Россия воет от боли – почему тяжелые больные остаются один на один с нестерпимой болью?
4088
Все хотят жить долго и счастливо, и умереть в один день. Некоторым удается жить долго многим достается немного счастья, но большинству приходится умирать в муках.
Помощь людям в страданиях веками была основой задачей медицины. Уже два века у врачей есть сильные средства обезболивания, а последние 30 лет наука о боли дала возможность смягчать страдания даже при самой жестокой боли. К несчастью, эти достижения недоступны в России. Сейчас, когда вы читаете эти строки, десятки тысяч людей по всей стране воют от боли, проклинают врачей и все святое, грызут подушку и вместе с ними страдают и душой умирают их близкие.
Спеша на работу или скучая у телевизора большинство людей не представляют как много вокруг страдания. Оно скрыто в больницах и за закрытыми дверями квартир. Но беда близко. Иногда в газеты выплескивается, как измученный больной расстрелял врача, убил себя. До прессы доходят самые ужасные случаи: брат убил сестру из сострадания к ее непереносимым мучениям.
Моя знакомая врач, житель большого города, когда умирал ее отец, для того, чтобы получить обезболивающий препарат, целые дни проводила в диспансерах, в поликлиниках, ожидая консилиумов и в поездках в дальнюю аптеку. Для простого человека, незнакомого с системой, выполнить эти правила почти невозможно, настолько они сложны. Для жителей села их просто невозможно выполнить – аптек, в которых имеются обезболивающие препараты, очень мало даже в крупных городах, а на селе, в малых городах их иногда просто нет. А ведь помимо поездок за лекарством для больного, родственники должны еще зарабатывать себе и ему на жизнь…
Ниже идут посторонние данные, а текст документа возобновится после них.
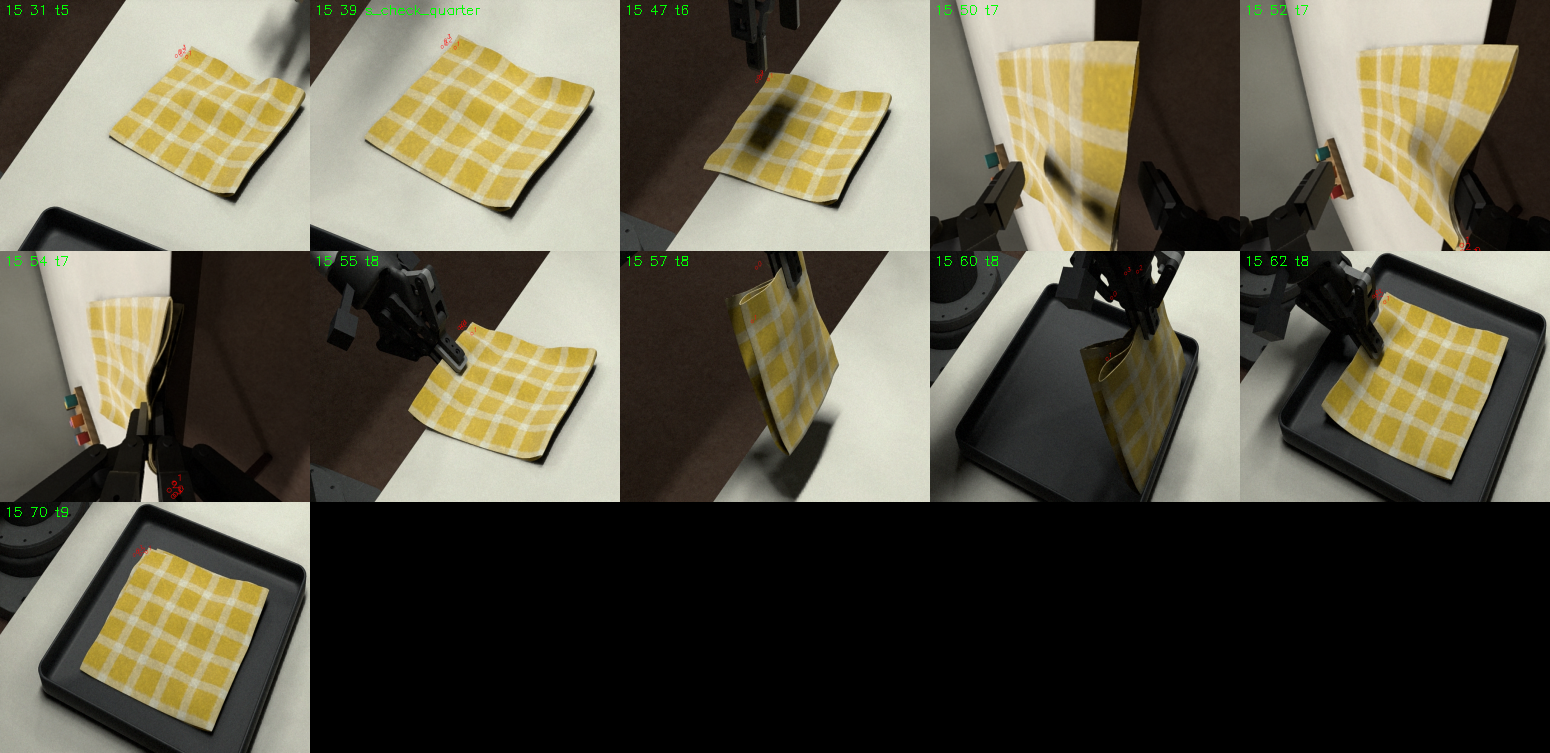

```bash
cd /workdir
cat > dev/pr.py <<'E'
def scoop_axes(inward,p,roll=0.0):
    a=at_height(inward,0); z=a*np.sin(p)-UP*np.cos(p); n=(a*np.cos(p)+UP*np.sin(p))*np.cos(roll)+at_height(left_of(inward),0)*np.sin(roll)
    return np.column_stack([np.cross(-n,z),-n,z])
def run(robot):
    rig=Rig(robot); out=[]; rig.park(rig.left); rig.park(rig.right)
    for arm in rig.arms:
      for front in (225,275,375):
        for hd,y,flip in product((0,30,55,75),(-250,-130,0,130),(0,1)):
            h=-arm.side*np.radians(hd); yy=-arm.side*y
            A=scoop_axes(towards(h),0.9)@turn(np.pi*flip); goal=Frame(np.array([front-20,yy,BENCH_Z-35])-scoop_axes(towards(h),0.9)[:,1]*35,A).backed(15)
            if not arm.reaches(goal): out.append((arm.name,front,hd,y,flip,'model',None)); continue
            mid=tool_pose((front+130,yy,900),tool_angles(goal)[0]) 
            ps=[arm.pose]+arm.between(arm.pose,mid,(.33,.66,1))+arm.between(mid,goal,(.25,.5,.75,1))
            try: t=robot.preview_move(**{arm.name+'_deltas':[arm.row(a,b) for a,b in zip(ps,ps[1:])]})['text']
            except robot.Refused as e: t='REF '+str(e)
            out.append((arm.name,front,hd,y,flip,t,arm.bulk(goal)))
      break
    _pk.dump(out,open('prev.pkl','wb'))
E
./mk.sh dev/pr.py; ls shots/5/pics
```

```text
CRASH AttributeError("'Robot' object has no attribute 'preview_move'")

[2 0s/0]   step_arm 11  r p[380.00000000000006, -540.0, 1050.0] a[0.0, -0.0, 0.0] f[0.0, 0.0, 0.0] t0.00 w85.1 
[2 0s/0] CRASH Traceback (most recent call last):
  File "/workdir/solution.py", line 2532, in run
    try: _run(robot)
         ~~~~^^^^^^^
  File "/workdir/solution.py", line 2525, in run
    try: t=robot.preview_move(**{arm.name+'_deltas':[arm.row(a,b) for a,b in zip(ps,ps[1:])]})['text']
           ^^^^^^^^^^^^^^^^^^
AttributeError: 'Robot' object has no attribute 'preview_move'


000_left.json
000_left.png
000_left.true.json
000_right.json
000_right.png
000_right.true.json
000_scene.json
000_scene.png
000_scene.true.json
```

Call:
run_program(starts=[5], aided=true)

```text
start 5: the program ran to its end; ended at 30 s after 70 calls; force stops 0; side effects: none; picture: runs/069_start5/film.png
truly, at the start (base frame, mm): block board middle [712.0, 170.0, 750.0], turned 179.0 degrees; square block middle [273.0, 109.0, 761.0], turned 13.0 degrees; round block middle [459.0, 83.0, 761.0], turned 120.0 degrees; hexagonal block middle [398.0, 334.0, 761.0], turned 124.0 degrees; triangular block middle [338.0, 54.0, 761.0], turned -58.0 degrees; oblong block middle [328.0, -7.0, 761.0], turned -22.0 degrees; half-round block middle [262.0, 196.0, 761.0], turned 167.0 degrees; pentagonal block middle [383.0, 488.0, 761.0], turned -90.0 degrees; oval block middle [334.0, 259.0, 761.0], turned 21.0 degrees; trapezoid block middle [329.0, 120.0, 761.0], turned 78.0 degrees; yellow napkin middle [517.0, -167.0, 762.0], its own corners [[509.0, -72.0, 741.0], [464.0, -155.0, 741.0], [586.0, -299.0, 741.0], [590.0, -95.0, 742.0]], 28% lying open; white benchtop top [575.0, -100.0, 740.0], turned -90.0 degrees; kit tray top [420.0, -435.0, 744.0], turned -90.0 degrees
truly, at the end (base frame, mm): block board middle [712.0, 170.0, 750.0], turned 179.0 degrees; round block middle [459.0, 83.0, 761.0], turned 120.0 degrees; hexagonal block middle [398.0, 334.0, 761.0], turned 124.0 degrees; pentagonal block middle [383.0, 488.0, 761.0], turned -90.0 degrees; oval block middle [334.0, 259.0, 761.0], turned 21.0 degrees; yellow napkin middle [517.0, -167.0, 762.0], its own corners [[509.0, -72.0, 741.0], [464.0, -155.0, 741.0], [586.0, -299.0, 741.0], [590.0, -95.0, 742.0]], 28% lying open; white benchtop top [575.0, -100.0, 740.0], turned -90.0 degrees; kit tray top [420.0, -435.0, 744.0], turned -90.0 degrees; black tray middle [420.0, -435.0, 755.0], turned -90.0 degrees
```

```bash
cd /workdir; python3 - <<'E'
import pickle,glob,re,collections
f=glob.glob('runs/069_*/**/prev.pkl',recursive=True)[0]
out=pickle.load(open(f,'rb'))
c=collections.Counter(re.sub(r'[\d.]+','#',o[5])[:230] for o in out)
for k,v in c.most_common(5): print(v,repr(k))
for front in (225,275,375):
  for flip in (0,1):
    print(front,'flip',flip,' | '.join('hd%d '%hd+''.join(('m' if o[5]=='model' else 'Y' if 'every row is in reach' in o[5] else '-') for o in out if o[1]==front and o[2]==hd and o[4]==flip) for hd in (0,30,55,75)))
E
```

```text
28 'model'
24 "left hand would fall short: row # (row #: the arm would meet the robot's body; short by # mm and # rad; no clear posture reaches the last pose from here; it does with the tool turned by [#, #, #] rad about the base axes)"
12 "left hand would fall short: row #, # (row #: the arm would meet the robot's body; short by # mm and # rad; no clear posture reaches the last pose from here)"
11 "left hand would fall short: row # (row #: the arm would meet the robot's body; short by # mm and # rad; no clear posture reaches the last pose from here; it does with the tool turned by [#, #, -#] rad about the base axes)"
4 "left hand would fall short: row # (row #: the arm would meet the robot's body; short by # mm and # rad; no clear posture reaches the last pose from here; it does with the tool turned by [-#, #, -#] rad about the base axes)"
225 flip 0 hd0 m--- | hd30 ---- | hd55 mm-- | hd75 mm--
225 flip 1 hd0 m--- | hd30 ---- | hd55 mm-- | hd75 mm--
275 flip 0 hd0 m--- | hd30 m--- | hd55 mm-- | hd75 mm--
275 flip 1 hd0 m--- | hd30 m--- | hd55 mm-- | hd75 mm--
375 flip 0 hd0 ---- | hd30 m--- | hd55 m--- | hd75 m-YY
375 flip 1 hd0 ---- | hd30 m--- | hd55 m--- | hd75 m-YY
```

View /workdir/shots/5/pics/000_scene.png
Мало того, что правила драконовские, но и этим правилам, как справедливо замечает нарколог В. Менделевич, наши врачи боятся выписывать рецепты на обезболивающие. Боятся проверок со стороны федеральной службы по контролю за распространением наркотиков (ФСКН). Родственники больных, пытаясь получить препарат, оказываются под подозрением, а врачи чувствуют себя наркодилерами.
Ситуация сложилась не сегодня. Еще при коммунистах, в 1980-е годы был ограничен доступ к лекарствам, называемым на обывательском языке наркотиками. В результате из чемоданчиков скорой исчез морфин, и врачи стали выезжать на вызовы, даже на пожары и промышленные аварии без обезболивающих средств. В больницах страны, даже в больших, на 2-3 тысячи коек ночью обезболивающие можно получить только в одном месте, куда должна идти медсестра, оставив отделение, чтобы под роспись в журнале получить одну ампулу. Не легче и днем – в отделениях, где часто необходимо обезболивание, врачи и сестры тратят много часов на заполнение форм и проставление росписей в журналах и вклеивание листков в формуляр больного.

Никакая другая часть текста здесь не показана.